Nadia pun menatap suaminya dengan rasa canggung.
"pantas saja kak albi tidak mengancingi baju nya dengan benar, dia sengaja.. karna ingin meminta hak nya" gumam nadia dalam hati.
"bagaimana nad.. apa kamu mau..tapi kalau kamu belum siap nanti saja"tanya Albi
Nadia mengambil nafas dalam dalam lalu membuang nya.
"baiklah, tapi kak aku takut"ucap nadia lirih
Albi pun menggenggam tangan nadia mencoba menenangkannya.
"Kalau kamu takut penjam kan matamu"ucap albi dengan suara lembut.
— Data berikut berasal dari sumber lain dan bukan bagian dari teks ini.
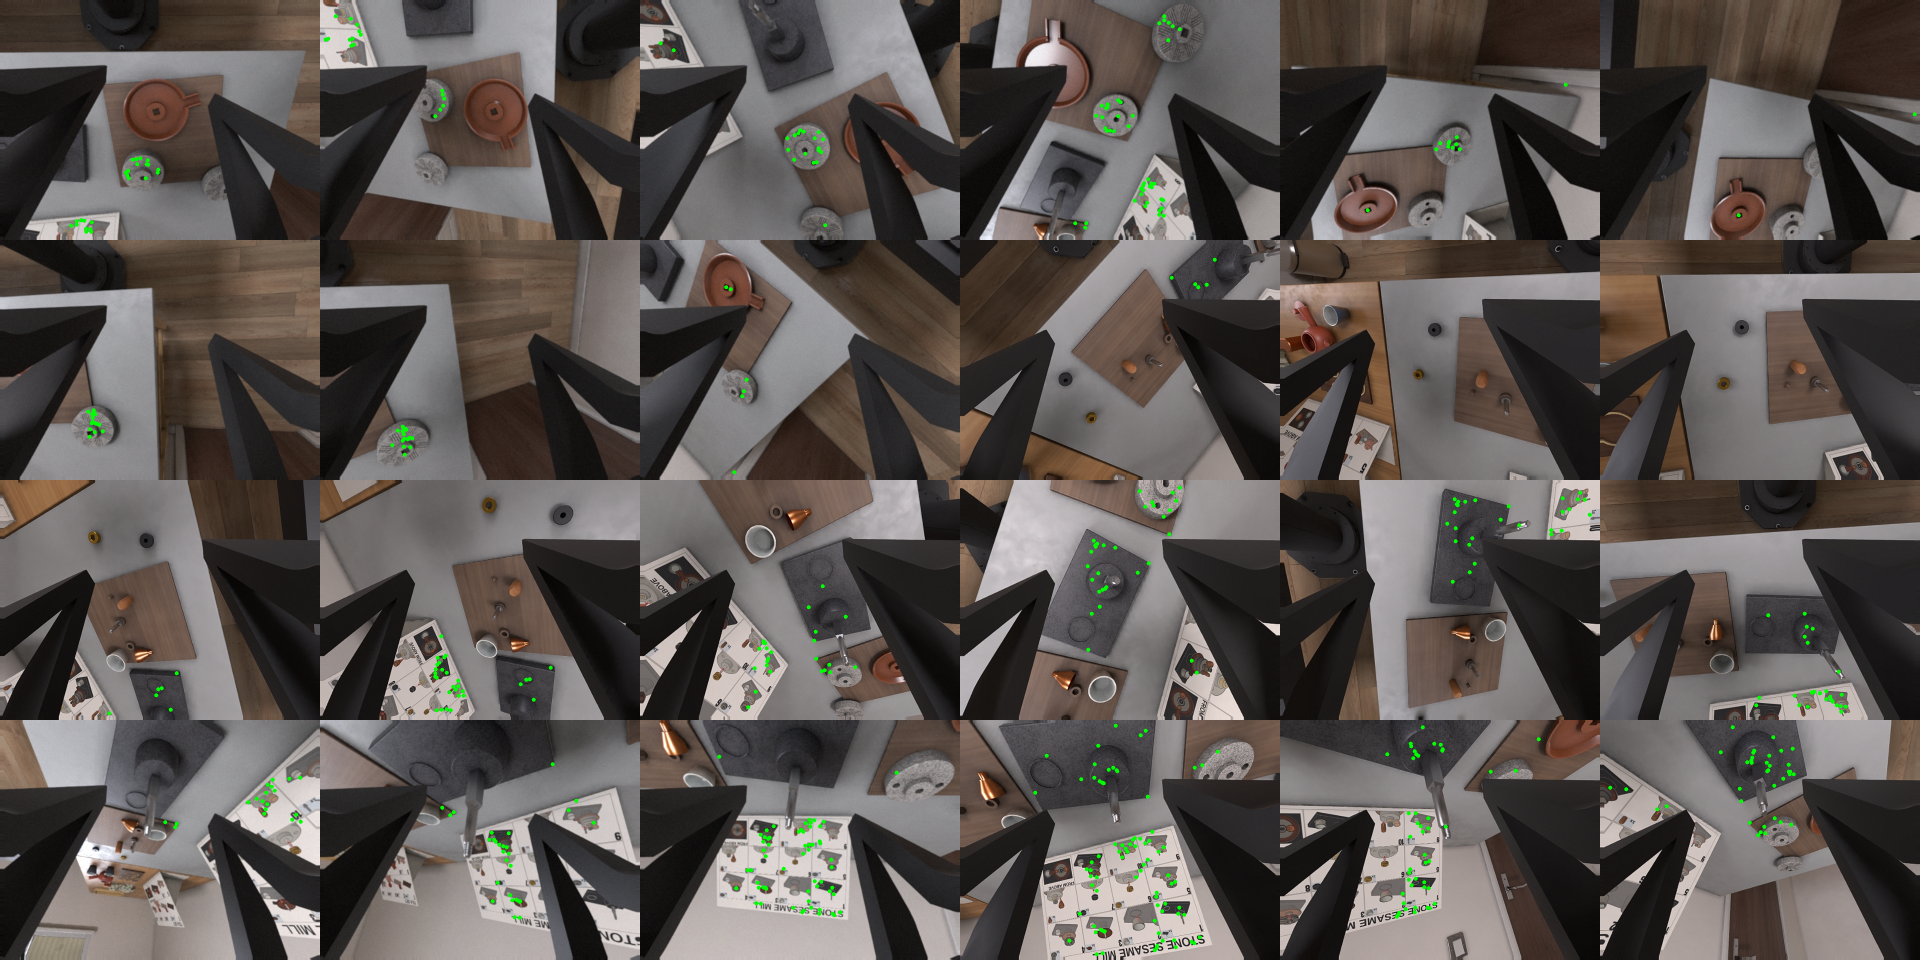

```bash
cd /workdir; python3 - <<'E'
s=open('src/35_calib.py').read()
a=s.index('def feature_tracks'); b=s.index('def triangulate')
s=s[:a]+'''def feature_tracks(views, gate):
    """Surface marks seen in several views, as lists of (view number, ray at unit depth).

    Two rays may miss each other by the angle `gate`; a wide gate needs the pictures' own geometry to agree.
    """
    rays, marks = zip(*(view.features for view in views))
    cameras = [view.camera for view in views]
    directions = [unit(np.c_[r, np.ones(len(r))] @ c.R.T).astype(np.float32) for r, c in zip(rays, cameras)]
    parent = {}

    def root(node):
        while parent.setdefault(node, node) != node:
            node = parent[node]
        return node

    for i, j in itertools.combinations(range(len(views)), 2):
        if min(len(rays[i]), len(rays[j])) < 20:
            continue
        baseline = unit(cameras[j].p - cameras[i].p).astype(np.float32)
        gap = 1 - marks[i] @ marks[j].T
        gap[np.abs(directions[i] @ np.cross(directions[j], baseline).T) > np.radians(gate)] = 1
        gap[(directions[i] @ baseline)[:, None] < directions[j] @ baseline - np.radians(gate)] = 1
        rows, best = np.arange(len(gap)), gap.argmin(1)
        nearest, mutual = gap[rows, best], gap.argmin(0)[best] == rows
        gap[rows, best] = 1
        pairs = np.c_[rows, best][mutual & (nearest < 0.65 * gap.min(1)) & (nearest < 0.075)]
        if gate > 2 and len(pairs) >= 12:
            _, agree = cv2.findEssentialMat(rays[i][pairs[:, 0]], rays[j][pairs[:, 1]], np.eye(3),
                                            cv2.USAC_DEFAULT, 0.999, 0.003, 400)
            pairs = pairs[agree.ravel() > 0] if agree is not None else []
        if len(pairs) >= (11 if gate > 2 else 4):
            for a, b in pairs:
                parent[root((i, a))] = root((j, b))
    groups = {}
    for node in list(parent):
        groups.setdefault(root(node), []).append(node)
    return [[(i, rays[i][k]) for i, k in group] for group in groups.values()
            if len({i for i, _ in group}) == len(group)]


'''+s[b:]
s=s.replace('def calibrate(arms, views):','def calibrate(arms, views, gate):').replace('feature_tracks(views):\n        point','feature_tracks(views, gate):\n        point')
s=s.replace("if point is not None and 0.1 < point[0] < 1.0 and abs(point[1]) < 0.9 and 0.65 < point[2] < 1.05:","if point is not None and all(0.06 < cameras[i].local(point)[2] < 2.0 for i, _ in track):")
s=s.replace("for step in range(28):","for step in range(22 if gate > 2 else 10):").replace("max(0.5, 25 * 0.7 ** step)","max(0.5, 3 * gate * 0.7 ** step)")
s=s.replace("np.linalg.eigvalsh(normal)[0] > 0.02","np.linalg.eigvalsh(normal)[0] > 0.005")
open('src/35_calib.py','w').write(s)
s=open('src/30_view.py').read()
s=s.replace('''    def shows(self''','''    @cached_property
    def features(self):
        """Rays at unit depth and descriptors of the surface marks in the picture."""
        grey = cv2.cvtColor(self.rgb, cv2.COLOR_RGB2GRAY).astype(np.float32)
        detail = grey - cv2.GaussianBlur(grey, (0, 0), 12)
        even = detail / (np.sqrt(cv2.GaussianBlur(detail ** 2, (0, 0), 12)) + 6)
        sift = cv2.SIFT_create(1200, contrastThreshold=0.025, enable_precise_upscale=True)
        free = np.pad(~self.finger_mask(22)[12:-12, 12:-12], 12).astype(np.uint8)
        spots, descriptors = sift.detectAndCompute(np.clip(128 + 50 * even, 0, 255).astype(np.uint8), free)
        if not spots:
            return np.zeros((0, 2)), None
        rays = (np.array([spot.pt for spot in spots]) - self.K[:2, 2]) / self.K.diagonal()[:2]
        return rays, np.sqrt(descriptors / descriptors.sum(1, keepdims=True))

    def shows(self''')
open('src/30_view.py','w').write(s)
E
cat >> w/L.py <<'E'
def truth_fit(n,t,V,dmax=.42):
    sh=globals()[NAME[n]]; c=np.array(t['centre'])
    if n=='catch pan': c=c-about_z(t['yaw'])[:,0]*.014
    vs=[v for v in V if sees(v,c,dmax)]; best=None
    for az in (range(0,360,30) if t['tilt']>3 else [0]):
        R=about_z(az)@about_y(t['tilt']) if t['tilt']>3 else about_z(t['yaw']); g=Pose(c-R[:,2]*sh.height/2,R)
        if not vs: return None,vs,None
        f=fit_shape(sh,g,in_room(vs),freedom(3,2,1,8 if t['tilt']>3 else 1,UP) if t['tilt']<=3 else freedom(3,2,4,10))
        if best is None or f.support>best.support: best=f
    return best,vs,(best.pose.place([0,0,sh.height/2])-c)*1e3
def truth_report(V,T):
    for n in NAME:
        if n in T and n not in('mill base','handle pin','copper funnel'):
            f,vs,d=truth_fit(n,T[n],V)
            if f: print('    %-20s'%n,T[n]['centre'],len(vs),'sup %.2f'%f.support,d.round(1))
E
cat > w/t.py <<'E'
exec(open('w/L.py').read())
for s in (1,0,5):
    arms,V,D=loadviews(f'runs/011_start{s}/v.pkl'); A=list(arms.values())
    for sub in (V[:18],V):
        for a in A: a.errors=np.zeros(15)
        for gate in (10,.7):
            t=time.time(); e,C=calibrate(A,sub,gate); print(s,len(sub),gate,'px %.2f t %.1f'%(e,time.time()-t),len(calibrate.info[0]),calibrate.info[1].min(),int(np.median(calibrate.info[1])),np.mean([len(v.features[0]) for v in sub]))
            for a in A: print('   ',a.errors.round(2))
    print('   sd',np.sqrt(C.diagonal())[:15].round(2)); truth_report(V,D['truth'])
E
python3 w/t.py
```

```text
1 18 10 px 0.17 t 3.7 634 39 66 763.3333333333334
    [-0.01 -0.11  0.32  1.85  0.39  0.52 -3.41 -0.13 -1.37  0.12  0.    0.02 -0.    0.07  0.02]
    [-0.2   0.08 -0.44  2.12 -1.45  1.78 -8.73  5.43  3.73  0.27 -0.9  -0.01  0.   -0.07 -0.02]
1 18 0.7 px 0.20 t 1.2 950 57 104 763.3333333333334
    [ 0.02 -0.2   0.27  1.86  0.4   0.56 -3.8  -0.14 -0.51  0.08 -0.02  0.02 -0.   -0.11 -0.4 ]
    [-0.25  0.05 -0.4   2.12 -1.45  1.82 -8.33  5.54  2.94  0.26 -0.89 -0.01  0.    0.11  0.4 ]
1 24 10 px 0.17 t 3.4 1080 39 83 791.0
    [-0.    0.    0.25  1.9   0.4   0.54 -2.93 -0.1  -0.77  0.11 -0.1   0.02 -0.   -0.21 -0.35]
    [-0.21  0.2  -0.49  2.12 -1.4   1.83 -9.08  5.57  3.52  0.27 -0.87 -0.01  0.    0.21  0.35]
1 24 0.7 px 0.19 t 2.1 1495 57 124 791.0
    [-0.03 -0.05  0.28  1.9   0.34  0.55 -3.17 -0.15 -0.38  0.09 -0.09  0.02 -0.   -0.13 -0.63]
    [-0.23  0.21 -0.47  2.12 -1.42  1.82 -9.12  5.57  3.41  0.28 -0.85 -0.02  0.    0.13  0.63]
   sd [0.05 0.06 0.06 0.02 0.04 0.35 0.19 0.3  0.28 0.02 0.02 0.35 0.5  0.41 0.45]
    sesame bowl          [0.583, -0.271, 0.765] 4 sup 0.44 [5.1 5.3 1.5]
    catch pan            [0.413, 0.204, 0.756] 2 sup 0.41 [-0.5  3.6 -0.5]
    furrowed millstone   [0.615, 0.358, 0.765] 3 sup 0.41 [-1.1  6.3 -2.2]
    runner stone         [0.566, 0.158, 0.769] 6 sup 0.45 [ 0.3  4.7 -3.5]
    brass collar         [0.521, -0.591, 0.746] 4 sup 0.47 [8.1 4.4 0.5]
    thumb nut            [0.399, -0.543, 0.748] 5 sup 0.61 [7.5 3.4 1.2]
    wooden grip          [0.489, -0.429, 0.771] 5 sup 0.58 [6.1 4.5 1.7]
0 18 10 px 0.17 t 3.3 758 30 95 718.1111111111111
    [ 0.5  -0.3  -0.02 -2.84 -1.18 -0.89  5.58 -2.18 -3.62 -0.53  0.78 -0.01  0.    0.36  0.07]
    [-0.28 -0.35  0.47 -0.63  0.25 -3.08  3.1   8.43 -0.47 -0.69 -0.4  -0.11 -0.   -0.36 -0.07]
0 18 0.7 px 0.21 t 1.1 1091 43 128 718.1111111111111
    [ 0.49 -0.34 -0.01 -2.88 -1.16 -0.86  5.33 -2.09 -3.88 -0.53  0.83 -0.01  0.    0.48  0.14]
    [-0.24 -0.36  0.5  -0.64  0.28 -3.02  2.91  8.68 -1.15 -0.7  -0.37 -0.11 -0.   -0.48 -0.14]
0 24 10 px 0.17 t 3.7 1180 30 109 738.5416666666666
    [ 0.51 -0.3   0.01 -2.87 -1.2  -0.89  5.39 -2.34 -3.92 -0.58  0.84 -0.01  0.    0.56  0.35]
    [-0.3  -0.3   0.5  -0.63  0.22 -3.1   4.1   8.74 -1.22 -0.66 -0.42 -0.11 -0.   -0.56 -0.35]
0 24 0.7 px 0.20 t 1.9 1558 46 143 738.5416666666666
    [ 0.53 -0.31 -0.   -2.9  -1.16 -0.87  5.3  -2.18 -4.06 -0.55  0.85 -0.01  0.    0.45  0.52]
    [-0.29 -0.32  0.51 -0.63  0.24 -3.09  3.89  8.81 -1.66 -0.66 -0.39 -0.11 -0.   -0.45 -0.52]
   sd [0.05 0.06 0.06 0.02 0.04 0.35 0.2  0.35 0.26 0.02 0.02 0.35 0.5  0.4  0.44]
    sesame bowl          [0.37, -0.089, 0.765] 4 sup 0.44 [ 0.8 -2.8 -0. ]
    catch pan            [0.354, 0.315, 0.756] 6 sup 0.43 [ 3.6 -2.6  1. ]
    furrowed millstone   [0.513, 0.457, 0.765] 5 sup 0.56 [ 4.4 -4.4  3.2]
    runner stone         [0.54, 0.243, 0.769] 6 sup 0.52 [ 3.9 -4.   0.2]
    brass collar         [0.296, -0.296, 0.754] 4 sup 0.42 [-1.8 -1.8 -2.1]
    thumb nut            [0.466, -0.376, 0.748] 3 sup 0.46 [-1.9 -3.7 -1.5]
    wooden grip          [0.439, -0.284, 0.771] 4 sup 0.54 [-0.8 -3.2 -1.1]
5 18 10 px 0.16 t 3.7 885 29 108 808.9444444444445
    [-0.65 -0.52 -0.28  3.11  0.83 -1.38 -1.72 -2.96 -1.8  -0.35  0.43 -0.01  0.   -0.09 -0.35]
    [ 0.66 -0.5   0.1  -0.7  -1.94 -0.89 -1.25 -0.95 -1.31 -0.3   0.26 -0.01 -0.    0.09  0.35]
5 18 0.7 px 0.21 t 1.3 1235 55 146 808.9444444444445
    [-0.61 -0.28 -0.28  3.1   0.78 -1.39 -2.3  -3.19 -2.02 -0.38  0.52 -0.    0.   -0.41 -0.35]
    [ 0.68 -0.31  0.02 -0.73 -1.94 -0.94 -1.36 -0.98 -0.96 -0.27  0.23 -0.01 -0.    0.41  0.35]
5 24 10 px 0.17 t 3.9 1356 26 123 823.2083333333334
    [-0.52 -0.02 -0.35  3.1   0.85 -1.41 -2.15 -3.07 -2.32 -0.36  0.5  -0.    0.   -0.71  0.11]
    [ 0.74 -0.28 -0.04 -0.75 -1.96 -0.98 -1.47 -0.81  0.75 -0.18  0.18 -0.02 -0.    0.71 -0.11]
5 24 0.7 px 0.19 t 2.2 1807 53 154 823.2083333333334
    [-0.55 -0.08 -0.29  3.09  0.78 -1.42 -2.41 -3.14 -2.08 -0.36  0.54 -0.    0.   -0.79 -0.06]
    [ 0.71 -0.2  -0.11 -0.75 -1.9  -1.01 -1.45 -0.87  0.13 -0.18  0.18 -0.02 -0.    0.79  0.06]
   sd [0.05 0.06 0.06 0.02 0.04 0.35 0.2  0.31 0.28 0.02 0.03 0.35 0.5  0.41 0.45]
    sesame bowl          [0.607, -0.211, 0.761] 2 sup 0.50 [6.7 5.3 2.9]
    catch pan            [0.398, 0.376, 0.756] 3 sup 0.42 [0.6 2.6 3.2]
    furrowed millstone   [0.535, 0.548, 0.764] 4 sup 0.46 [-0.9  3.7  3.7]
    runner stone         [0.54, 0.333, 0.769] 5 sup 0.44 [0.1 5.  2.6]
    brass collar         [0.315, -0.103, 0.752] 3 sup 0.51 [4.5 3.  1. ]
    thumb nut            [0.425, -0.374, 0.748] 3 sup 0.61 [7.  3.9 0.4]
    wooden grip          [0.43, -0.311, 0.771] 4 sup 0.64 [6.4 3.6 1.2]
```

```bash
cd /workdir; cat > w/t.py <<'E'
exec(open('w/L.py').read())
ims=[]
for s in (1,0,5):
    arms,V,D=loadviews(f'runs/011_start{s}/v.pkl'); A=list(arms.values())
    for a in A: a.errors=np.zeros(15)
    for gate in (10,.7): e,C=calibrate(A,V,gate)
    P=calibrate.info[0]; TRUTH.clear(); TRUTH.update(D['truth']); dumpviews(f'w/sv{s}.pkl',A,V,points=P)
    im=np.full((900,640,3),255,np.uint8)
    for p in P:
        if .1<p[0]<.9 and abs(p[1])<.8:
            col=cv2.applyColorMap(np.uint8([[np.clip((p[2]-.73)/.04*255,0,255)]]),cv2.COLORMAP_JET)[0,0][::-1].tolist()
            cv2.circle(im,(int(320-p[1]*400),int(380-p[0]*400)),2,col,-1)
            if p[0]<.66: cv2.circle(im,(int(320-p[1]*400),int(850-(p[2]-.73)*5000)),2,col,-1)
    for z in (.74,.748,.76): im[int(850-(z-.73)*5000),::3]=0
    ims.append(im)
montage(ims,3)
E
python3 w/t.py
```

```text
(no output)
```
"Apa ini akan sakit"tanya nadia lagi
"mungkin awal awal akan sakit tapi nanti tidak sakit akan sakit lagi" jawab Albi sambil mengelus kepala nadia dengan lembut.
"pelan pelan ya kak.. "pinta nadia dengan suara lirih.
"Iya, aku akan pelan pelan"jawab Albi dengan tatapan sendunya
Albi pun melepas genggaman tangan nya pada nadia. lalu albi mencium kening Nadia, nadia pun memejamkan matanya.